Tuesday, August 27, 2013

Ecology VS Environment


“This is what you shall do; Love the earth and sun and the animals, despise riches, give alms to every one that asks, stand up for the stupid and crazy, devote your income and labor to others, hate tyrants, argue not concerning God, have patience and indulgence toward the people, take off your hat to nothing known or unknown or to any man or number of men, go freely with powerful uneducated persons and with the young and with the mothers of families, read these leaves in the open air every season of every year of your life, re-examine all you have been told at school or church or in any book, dismiss whatever insults your own soul, and your very flesh shall be a great poem and have the richest fluency not only in its words but in the silent lines of its lips and face and between the lashes of your eyes and in every motion and joint of your body.”

--Walt Whitman


I came across this wonderfully colourized photo of Walt Whitman the other day, and was gratefully reminded of the profound declaration of his poetic philosophy. Somehow, as we ponder the scale and impact of the Fukushima nuclear disaster, it seemed timely to raise this discussion regarding our distancing from the environment.

I was listening to an extensive interview with noted cell biologist and author (The Biology Of Belief) Bruce Lipton, PhD, where he described human civilization itself as a socio-biological evolutionary system of humanity. In other words, each and every one of us is, more than ever, interdependently linked within a living organism/system of humanity, and as in nature, all biological organisms must behave cooperatively within their system to survive and function.

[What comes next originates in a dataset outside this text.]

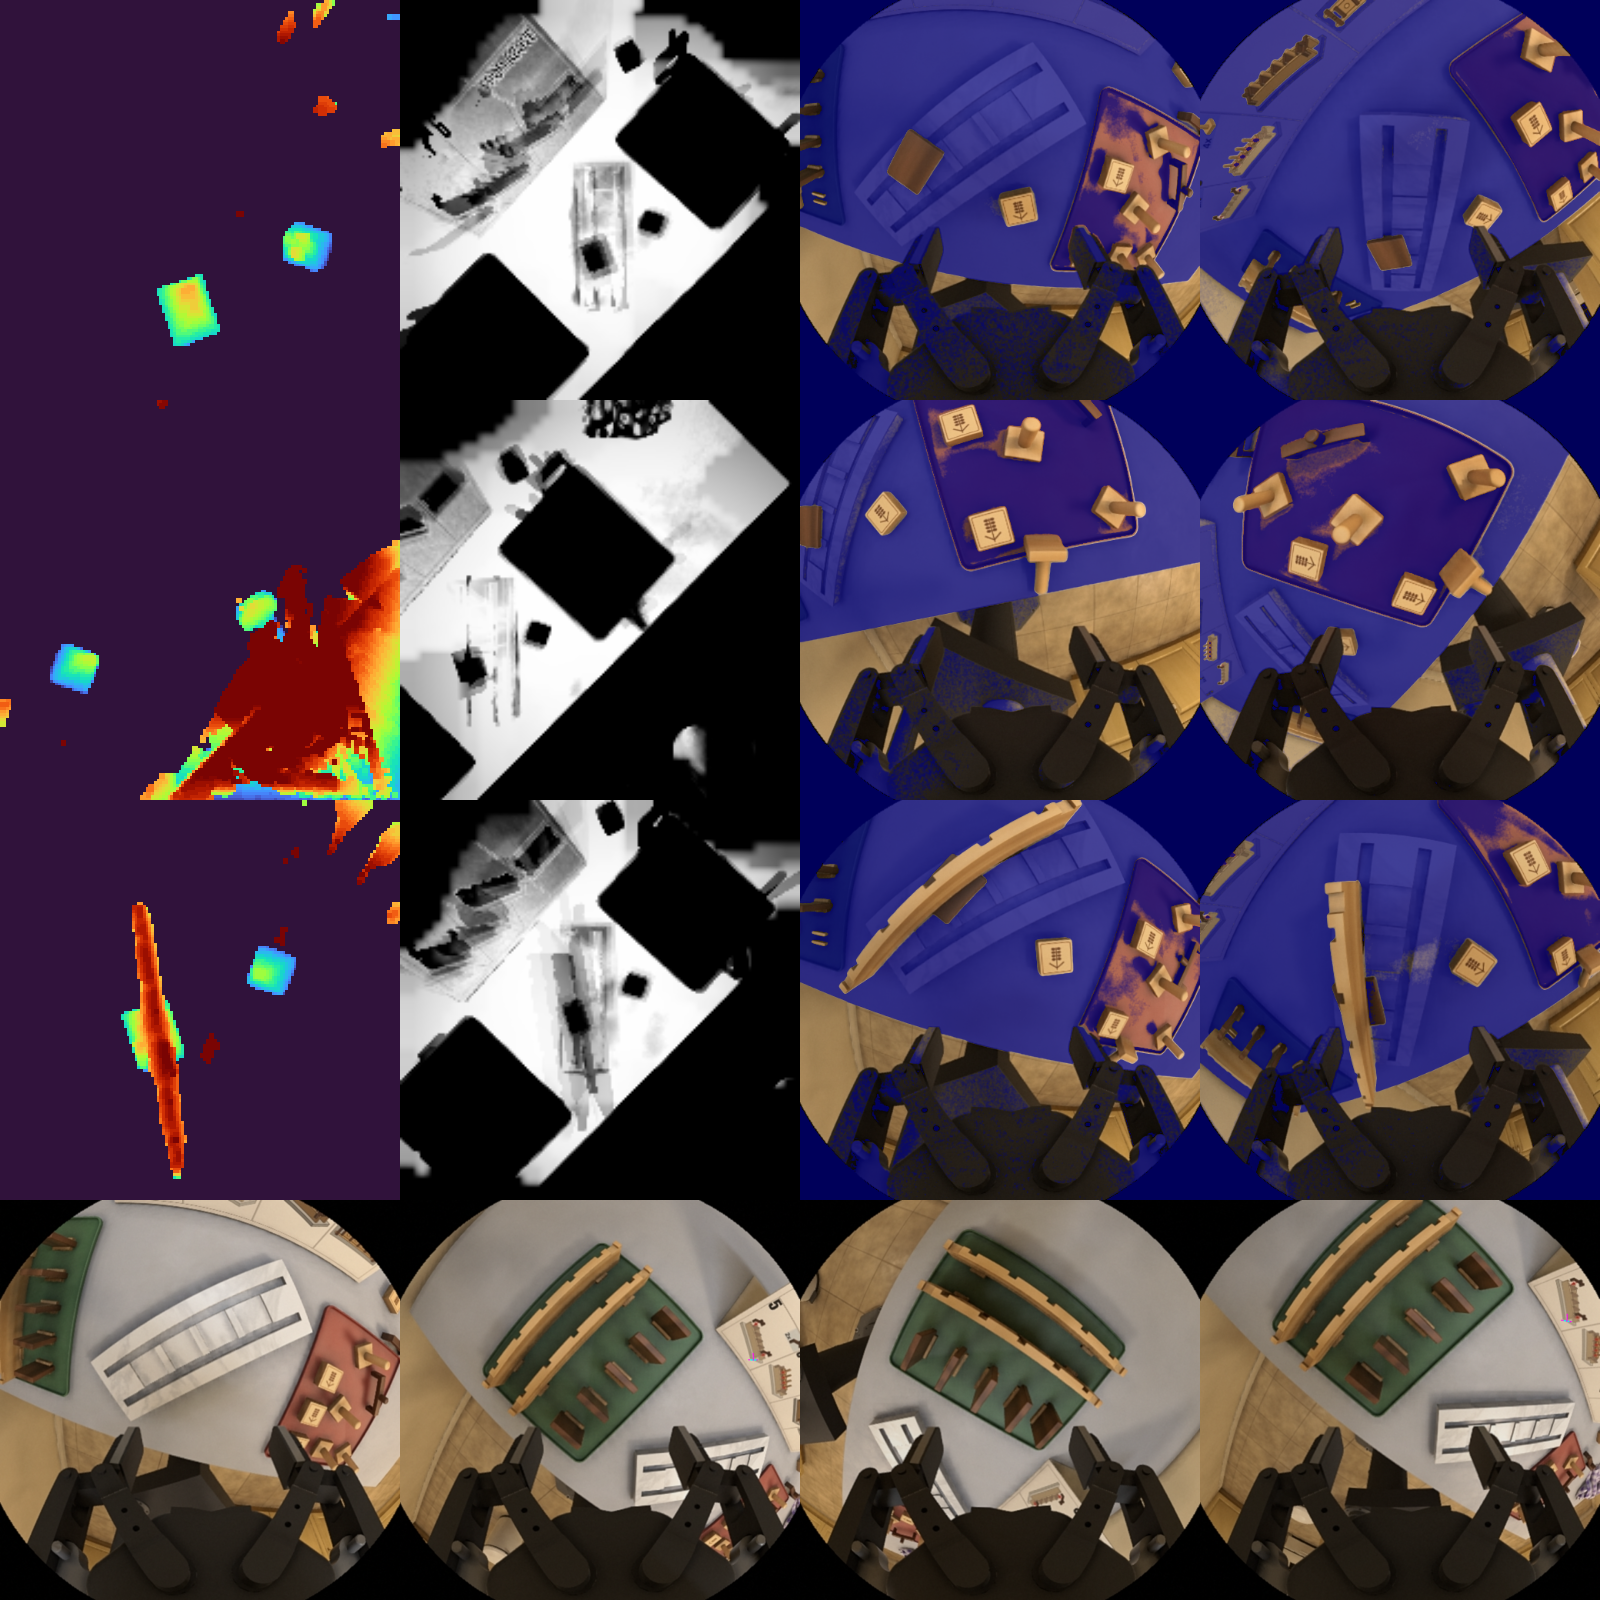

People with schizoidal psychological or mental disorders often present with 'dissociative' behaviour. 'Depersonalization' is one such dissociative adaptation, where not only is the person dissociated from their immediate environment, but within their own ego structure. In other words, 'tuning out' or 'turning off' from the overwhelming stimuli of reality can also mean disconnecting from any grounded sense of self.

It seems clear to me that to comprehend the destruction of the biosphere--at our own hands--is too shattering a concept to embrace on a daily basis. It is inherently disempowering and traumatizing. Like a child in abusive conditions, the notion of losing or risking rejection by a parent (despite their abusive behaviour towards the child) is a lethal notion. Rather, in a pre-rational state, the child will deny, personalize and divert any antagonistic thought or feeling toward a neglectful or dismissive parent in the name of survival. Our current slide into global ecological collapse suggests a similar dynamic of a) traumatizing conditions; and b) denial/disassociation as a primal defense.

Ecology is the study of an organism and its relationship with its surroundings. Environment is the projected identity/character we place on those surroundings. In doing so, we continue to reify the consensual illusion that the 'environment' is something outside of us altogether. Nothing could be further from the truth.

We need, more than ever, to recognize ourselves, as Whitman suggests, in the face of all living creatures, in the shadow and glow of the Earth and Sun, in each others' gaze, and collectively act to make real and precious our Ecology of spirit and form.